<strong>How poor health seeking behaviour spur mortality rate in Nigeria</strong>

<strong>How poor health seeking behaviour spur mortality rate in Nigeria</strong>

  • Under-five mortality remains high at 102%

  • Only 49% of children delivered in health facility

  • 51% of children delivered by skilled birth attendant in Nigeria- UNICEF

Mrs Ijeoma Agbo
UNICEF Lagos Field Officer

Medical experts have identified poor health seeking behaviour of expectant and nursing mothers as one of the top factors contributing to the preventable deaths of under-five children in Nigeria.  

This is despite the fact that the first 1000 days, a period between a woman’s pregnancy and her child’s second birthday play a big role by presenting opportunities for optimum health and development of a child.

UNICEF Nutrition Specialist, Mrs.
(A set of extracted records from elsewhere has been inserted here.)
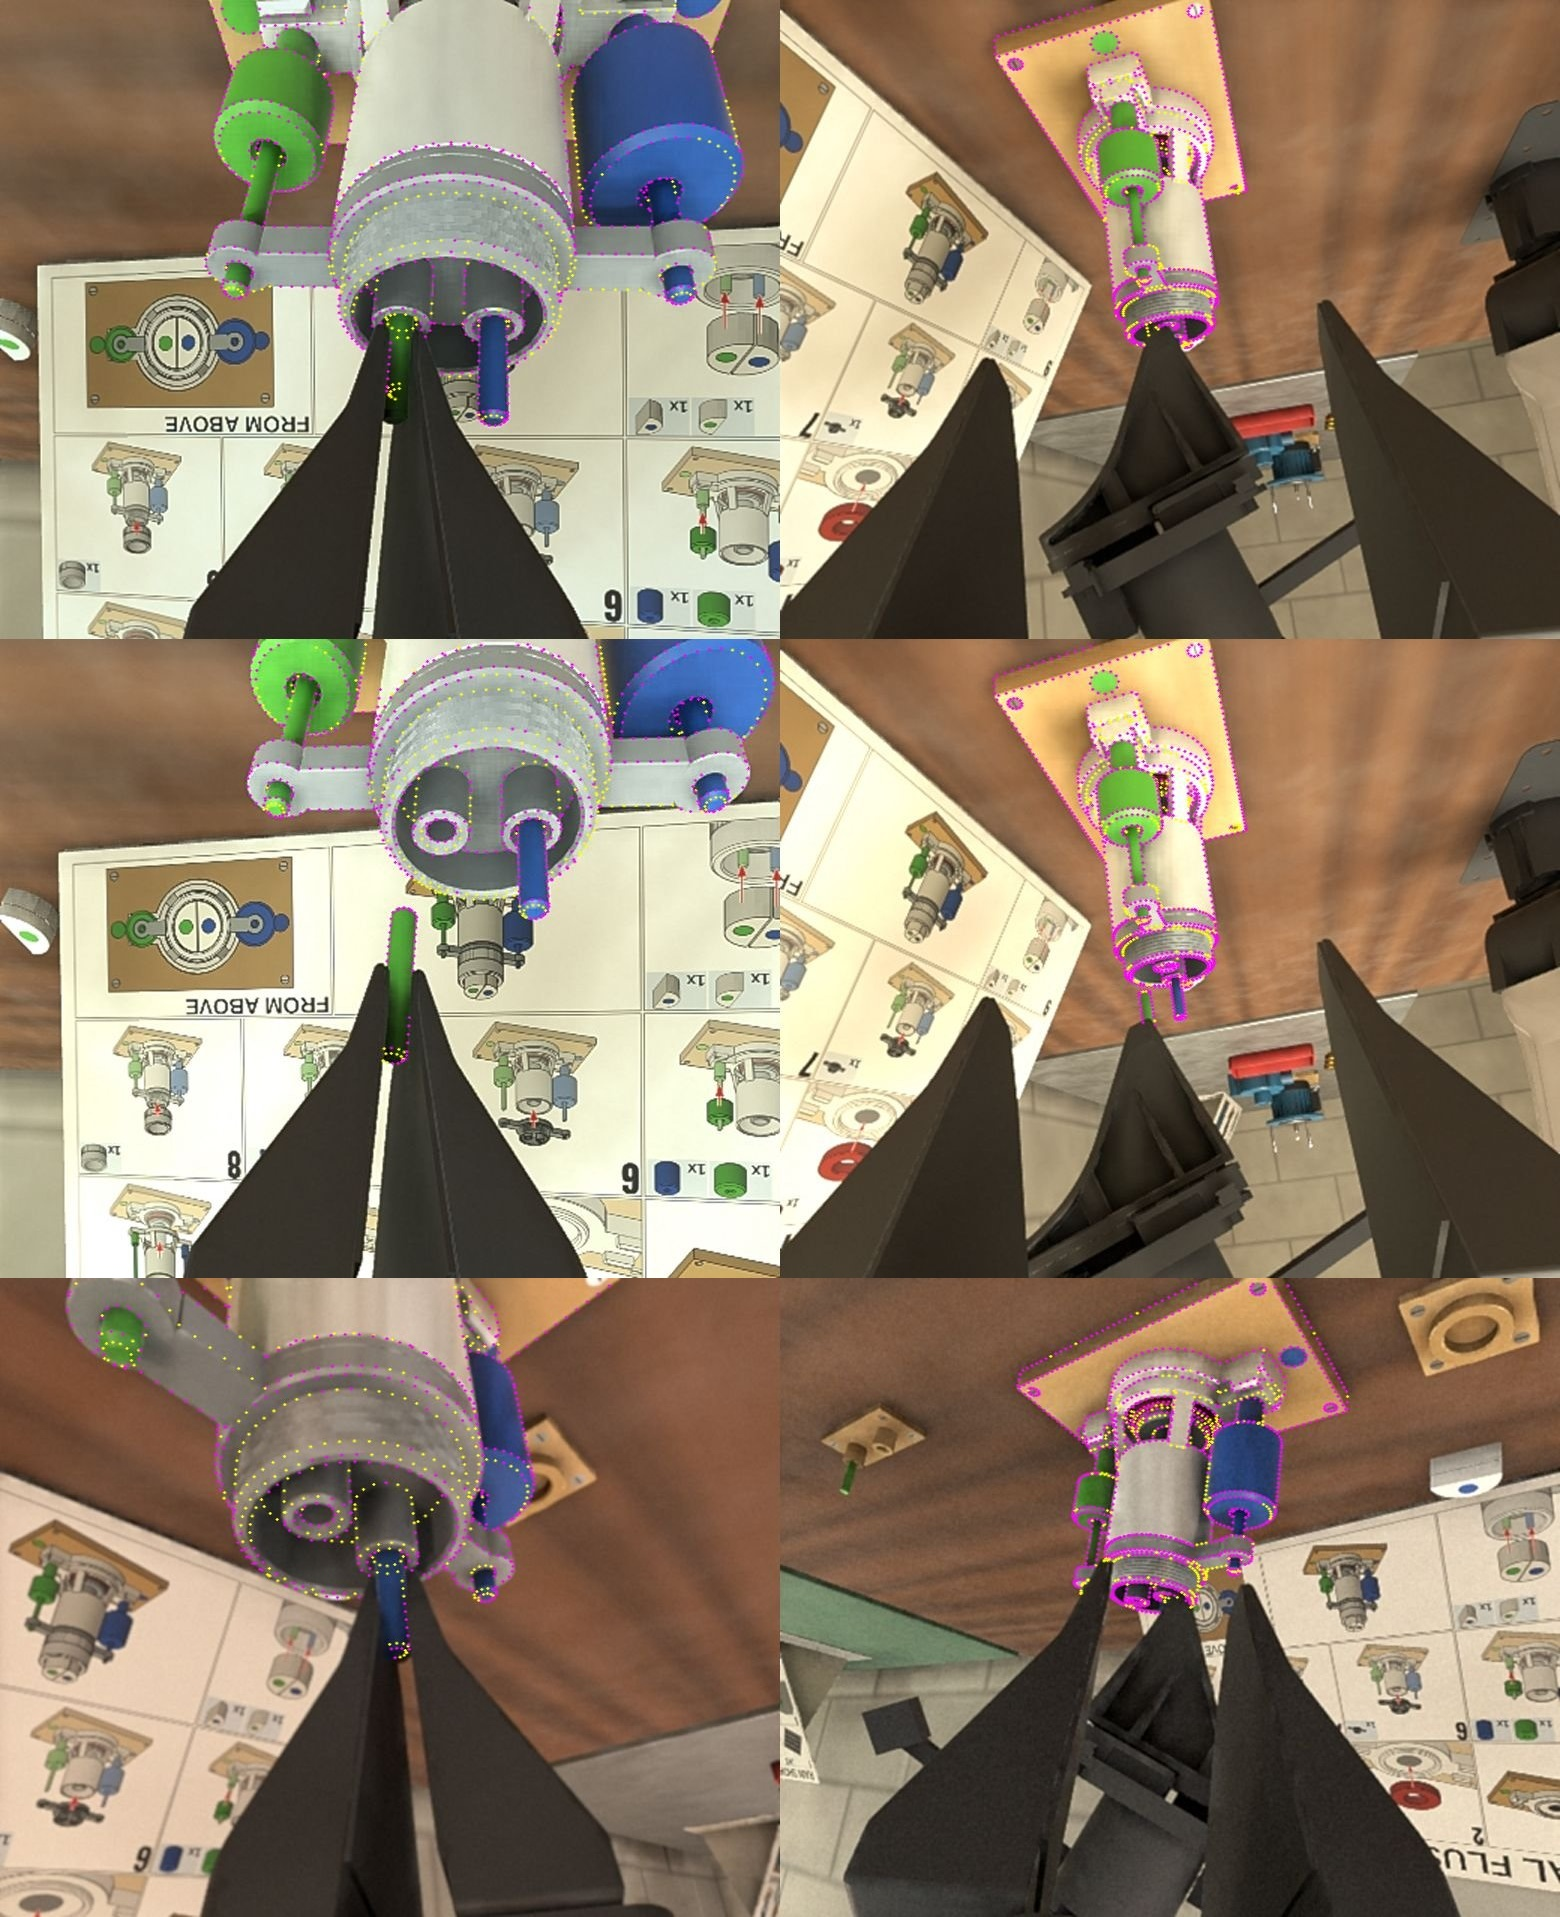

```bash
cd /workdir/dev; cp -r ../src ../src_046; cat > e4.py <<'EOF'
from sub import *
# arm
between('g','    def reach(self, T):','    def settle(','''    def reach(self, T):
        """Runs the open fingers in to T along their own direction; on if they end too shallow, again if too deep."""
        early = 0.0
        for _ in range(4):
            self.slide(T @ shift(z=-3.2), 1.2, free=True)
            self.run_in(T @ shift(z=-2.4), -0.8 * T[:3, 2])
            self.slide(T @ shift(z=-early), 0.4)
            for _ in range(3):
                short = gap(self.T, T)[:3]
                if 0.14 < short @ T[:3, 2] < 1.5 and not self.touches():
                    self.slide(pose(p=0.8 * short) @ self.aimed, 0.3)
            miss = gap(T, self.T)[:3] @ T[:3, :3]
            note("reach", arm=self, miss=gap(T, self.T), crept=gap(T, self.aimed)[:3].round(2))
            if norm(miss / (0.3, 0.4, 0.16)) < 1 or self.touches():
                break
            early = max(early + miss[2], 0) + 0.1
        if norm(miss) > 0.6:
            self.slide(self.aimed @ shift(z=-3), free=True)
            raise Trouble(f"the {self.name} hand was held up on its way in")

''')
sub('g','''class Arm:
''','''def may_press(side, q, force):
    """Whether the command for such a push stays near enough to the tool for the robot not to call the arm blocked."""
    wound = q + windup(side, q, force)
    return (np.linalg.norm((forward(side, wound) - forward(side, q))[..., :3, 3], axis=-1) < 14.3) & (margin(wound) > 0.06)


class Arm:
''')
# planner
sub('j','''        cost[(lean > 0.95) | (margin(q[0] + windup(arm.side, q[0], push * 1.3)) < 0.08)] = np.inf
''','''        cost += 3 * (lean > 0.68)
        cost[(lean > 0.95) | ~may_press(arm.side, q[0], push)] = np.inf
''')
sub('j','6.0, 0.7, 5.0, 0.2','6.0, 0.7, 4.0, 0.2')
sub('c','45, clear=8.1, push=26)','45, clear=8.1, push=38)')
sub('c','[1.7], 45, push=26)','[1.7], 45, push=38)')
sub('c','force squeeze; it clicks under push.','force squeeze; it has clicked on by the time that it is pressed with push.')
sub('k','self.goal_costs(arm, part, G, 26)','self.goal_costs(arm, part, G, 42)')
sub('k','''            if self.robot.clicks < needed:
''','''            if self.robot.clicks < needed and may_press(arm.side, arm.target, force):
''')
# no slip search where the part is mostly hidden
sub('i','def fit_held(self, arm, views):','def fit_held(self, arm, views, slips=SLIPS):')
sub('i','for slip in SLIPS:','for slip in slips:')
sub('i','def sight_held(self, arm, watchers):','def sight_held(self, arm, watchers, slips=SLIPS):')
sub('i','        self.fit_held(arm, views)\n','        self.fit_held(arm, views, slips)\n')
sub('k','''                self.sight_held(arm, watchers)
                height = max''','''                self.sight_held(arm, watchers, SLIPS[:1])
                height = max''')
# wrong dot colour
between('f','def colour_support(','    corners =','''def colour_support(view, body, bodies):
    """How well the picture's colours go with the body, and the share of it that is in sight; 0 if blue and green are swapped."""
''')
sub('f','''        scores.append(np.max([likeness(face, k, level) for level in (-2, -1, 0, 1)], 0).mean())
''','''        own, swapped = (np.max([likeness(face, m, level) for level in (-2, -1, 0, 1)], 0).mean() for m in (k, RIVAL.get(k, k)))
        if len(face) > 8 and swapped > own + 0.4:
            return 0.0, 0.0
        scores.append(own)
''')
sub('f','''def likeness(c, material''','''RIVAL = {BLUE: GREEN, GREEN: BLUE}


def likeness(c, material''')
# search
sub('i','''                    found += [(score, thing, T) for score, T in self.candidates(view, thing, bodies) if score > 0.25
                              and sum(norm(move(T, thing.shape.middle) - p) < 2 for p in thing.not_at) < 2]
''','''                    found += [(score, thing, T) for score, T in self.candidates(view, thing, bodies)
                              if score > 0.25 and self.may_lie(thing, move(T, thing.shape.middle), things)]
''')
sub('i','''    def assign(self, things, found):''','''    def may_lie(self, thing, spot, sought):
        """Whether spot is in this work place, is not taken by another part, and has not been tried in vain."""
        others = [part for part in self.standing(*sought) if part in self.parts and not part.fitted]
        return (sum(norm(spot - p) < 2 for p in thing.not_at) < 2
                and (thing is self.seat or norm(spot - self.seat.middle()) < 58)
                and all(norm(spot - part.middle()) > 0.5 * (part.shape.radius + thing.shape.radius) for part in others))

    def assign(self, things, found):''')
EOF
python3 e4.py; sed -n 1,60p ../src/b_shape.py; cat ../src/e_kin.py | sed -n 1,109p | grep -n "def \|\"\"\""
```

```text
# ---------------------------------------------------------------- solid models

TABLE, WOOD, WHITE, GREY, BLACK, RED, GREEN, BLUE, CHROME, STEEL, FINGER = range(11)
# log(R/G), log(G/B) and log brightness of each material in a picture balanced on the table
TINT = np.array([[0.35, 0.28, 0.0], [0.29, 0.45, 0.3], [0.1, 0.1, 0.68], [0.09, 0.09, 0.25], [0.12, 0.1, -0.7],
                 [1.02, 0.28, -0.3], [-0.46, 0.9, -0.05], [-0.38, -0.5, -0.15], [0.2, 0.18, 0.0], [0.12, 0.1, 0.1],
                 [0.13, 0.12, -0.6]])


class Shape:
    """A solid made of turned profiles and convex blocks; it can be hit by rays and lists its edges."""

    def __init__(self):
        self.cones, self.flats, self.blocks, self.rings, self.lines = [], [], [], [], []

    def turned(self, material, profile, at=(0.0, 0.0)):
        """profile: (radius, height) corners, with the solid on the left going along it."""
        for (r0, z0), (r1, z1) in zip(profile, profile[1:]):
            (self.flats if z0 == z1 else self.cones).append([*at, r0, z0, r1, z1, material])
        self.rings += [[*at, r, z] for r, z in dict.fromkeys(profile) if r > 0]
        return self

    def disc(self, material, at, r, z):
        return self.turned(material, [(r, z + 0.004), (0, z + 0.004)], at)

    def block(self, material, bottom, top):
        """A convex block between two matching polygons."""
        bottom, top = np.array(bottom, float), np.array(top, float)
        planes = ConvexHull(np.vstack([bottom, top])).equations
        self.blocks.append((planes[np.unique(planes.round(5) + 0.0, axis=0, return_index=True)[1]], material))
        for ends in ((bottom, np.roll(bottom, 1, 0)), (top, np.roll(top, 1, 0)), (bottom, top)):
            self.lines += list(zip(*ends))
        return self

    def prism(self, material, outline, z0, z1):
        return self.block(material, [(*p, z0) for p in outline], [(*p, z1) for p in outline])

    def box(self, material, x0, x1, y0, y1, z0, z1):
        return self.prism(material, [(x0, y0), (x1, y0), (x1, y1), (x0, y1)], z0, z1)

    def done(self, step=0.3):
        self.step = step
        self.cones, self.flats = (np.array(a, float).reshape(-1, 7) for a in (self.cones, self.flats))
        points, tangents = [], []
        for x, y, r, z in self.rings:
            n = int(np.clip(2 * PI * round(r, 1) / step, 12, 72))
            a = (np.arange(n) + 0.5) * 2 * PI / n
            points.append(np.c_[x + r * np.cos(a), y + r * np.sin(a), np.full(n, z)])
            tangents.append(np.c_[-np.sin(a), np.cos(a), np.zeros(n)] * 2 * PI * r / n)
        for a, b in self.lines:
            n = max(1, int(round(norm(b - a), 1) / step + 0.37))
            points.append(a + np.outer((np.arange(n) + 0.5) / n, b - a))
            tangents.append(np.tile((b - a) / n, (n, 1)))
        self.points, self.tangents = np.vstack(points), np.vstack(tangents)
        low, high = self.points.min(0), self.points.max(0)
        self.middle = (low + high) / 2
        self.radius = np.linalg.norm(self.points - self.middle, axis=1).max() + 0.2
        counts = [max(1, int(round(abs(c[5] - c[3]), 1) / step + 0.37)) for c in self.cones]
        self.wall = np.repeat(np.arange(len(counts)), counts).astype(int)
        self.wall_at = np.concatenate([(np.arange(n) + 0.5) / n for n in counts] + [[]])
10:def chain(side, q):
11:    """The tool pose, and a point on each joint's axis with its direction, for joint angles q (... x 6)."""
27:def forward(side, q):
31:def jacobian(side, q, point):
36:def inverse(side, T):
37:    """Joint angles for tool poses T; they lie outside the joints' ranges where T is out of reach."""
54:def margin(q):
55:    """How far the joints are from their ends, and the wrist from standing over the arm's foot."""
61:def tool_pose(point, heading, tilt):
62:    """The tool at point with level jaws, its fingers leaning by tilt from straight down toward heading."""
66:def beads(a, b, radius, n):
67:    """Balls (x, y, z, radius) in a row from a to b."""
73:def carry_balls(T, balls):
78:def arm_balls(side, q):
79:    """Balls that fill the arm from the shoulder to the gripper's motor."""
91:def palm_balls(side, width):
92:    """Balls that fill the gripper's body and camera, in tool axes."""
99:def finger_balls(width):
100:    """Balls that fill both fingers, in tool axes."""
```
Ada Ezeogu, while speaking at a UNICEF and National Orientation Agency, NOA organized advocacy meeting with the media programme in Lagos, said that children in Nigeria have continue to die from preventable causes of death including pneumonia, malaria, diarrhoea and measles among others.

According to her, “All of these are influenced by poor health seeking behaviour of health care, infectious diseases, nutrition and hygiene of the pregnant mother and child during the first 1000 days.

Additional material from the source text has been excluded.